Le travail, un milieu difficile pour les trans
PARIS | (AFP) Lorsqu’il a commencé sa transition de genre, Charly, employé dans un supermarché en Bretagne, a eu l’impression de se métamorphoser en « créature » aux yeux de ses collègues. Questions indiscrètes et railleries sur ses transformations physiques étaient devenues quasi quotidiennes.
« J’ai craqué plusieurs fois, comme ce jour où, alors que je venais de me faire agresser dans la rue, mon patron m’a dit que je l’avais bien cherché », raconte-t-il.
Comme d’autres personnes transgenres, Charly, qui a débuté sa transition en 2020, a été pris en étau entre un « harcèlement » au travail devenu invivable et la nécessité de financer des opérations et traitements coûteux.
Plus de 80 % des personnes transgenres et non binaires déclarent avoir vécu des expériences professionnelles négatives lors des 12 derniers mois, selon une enquête de BCG Consulting, menée en 2023 en France.
Parmi les cas les plus cités figurent le fait d’être « mégenré » (être désigné par son ancien pronom, NDLR) et la mise à l’écart par des collègues. Plus grave, 43 % des répondants déclarent avoir été victimes d’au moins une agression ou inconduite sexuelle au cours de l’année passée.
« Lors de mon entretien d’embauche, on ne m’a posé que des questions centrées sur ce que j’avais dans ma culotte », illustre Anne (prénom modifié).
« SENTIMENT DE BANALITÉ »
Les agressions verbales continuent plusieurs mois après son embauche, jusqu’au jour où, lors d’une formation, elle dit subir une tentative de viol. « Lorsque j’ai prévenu ma hiérarchie, ils m’ont dit qu’ils ne voulaient rien savoir. »
Après une dépression, Anne saisit le Défenseur des droits sans, à ce jour, avoir déposé plainte.

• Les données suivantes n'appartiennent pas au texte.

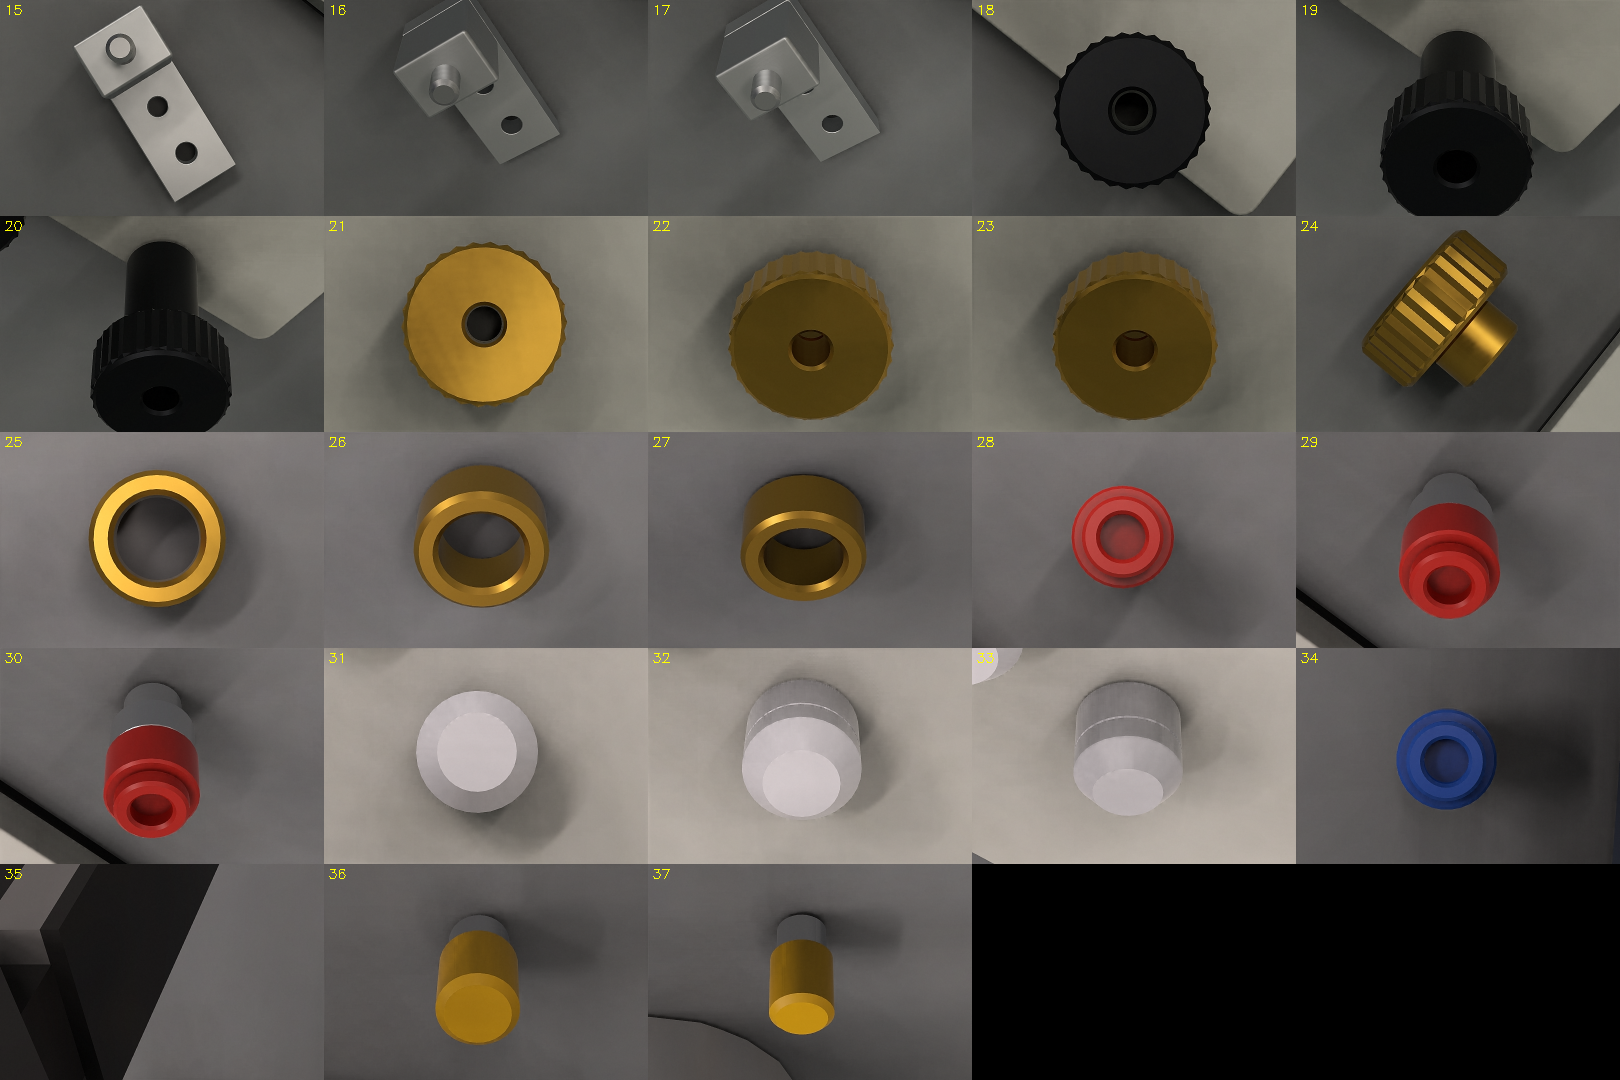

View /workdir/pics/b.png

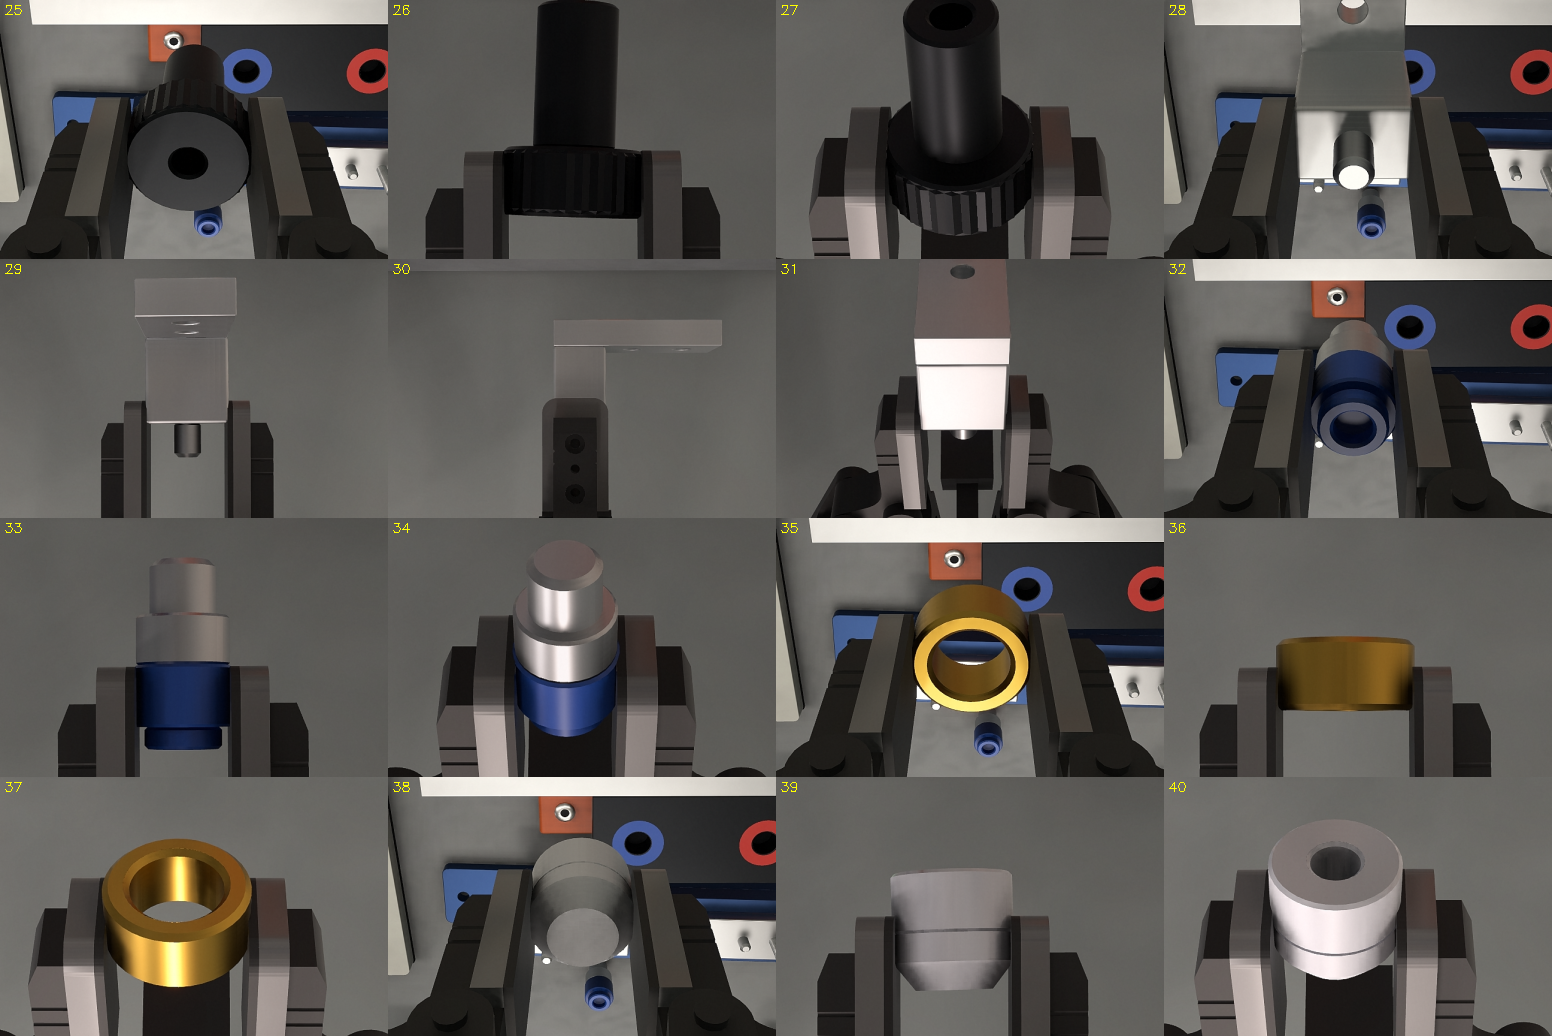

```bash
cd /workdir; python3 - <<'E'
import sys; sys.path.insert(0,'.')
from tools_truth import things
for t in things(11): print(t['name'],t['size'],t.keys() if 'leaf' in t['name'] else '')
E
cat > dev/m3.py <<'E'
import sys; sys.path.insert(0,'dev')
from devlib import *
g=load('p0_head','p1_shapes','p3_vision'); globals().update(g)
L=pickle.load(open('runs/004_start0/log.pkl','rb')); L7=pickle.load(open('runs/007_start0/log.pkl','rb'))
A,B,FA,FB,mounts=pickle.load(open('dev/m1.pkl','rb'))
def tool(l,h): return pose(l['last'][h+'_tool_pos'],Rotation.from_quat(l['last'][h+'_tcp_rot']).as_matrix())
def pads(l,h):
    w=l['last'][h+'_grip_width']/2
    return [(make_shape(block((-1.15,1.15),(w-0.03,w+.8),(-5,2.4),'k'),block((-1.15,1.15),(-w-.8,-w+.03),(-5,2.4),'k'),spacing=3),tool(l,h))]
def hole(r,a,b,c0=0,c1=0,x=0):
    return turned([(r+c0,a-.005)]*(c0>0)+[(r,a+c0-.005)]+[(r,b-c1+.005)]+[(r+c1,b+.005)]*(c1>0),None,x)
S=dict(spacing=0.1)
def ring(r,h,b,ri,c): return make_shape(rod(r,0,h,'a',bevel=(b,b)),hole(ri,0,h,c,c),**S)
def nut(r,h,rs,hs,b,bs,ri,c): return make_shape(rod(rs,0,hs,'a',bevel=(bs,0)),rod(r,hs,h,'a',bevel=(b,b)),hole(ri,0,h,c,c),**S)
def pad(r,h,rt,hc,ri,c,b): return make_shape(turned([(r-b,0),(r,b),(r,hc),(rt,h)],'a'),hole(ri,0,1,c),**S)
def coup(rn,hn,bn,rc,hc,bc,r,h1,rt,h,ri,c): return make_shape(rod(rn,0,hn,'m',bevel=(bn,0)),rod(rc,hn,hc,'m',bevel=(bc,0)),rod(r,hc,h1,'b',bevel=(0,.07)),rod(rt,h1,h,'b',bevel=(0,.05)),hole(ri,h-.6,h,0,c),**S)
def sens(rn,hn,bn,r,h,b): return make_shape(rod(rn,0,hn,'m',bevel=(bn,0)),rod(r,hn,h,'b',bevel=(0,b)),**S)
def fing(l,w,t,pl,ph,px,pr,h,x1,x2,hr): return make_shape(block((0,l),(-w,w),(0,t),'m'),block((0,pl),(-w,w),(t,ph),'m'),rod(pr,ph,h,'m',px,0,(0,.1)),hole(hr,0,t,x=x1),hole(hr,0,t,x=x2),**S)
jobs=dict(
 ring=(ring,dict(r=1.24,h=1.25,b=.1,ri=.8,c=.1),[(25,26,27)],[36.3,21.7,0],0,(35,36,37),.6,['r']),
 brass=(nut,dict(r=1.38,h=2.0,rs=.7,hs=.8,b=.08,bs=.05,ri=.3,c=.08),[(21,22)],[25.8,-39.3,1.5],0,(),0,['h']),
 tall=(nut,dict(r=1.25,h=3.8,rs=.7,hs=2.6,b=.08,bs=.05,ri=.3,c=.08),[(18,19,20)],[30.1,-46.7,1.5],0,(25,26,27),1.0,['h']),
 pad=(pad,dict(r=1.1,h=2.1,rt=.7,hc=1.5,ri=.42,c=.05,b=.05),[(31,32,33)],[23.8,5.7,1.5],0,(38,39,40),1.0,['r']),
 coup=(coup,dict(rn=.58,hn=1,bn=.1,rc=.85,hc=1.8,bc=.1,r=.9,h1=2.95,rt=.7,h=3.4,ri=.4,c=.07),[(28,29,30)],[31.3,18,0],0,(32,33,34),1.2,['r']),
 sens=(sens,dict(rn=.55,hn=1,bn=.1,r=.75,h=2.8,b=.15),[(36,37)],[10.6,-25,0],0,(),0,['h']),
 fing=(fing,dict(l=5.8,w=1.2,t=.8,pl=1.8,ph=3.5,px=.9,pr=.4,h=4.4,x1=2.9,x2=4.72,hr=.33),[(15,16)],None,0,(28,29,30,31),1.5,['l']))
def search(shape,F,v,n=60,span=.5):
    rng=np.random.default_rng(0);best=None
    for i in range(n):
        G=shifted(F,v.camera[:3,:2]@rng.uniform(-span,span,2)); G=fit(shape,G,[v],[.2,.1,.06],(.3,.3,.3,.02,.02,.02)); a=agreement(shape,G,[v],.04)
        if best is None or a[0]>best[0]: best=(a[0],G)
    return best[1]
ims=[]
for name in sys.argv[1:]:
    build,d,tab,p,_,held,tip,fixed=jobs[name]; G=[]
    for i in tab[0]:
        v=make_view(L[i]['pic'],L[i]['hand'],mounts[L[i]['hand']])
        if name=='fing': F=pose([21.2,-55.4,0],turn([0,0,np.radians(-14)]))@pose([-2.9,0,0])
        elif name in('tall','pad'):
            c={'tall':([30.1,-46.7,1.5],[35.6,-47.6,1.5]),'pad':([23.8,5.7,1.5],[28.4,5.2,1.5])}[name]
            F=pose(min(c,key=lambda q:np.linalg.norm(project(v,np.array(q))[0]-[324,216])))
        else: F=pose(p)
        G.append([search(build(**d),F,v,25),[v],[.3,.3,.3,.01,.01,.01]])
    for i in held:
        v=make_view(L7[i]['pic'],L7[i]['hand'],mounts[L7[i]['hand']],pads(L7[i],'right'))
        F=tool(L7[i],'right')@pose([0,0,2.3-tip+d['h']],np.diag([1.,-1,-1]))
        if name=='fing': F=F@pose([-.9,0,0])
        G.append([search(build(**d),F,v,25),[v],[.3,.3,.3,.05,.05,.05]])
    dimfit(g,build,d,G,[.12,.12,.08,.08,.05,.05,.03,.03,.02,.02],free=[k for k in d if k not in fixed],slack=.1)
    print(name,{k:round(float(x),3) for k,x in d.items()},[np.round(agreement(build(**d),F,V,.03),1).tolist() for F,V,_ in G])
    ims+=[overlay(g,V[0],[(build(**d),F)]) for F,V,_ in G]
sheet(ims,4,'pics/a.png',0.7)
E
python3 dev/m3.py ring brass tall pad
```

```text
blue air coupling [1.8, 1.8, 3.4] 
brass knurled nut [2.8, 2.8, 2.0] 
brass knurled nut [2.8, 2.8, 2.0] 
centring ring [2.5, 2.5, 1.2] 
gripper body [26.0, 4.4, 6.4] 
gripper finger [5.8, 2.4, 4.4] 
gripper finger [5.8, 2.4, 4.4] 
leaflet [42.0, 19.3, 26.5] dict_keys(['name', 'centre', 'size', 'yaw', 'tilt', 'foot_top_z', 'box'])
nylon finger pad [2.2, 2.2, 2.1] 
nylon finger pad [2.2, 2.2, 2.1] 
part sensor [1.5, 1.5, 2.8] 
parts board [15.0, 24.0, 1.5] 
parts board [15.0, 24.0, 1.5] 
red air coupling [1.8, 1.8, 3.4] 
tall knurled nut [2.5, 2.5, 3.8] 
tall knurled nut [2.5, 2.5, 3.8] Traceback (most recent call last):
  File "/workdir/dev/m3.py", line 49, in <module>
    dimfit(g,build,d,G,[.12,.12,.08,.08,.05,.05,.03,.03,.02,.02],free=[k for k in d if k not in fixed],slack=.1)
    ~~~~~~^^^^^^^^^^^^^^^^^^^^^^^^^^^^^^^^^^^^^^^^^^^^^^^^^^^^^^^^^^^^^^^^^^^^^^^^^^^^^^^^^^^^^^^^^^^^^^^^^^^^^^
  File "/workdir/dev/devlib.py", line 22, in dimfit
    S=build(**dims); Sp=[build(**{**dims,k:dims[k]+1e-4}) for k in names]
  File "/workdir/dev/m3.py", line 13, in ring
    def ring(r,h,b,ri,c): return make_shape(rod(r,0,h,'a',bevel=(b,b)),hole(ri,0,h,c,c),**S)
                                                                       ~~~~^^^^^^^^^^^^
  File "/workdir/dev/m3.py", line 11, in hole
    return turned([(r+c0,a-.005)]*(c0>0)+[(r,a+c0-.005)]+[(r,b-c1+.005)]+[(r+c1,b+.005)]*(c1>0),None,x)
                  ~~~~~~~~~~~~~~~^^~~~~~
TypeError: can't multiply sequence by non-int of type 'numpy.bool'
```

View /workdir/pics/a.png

D’après Arnaud Alessandrin, sociologue spécialiste des questions LGBT+, seulement « 3 % des victimes de transphobie saisissent la justice », souvent « découragées par la quotidienneté des faits, qui crée un sentiment de banalité ».
« Encore faut-il pouvoir accéder au travail », ce qui reste une « exception » chez « les personnes qui sont trans de manière visible », souligne Clémence, membre de SOS homophobie, chargée des sujets liés à la transidentité.
Faute de trouver un emploi, de nombreuses personnes transgenres vivent la précarité, contraintes de vivre du travail du sexe ou de prestations sociales à un taux supérieur à la moyenne, affirme Arnaud Alessandrin.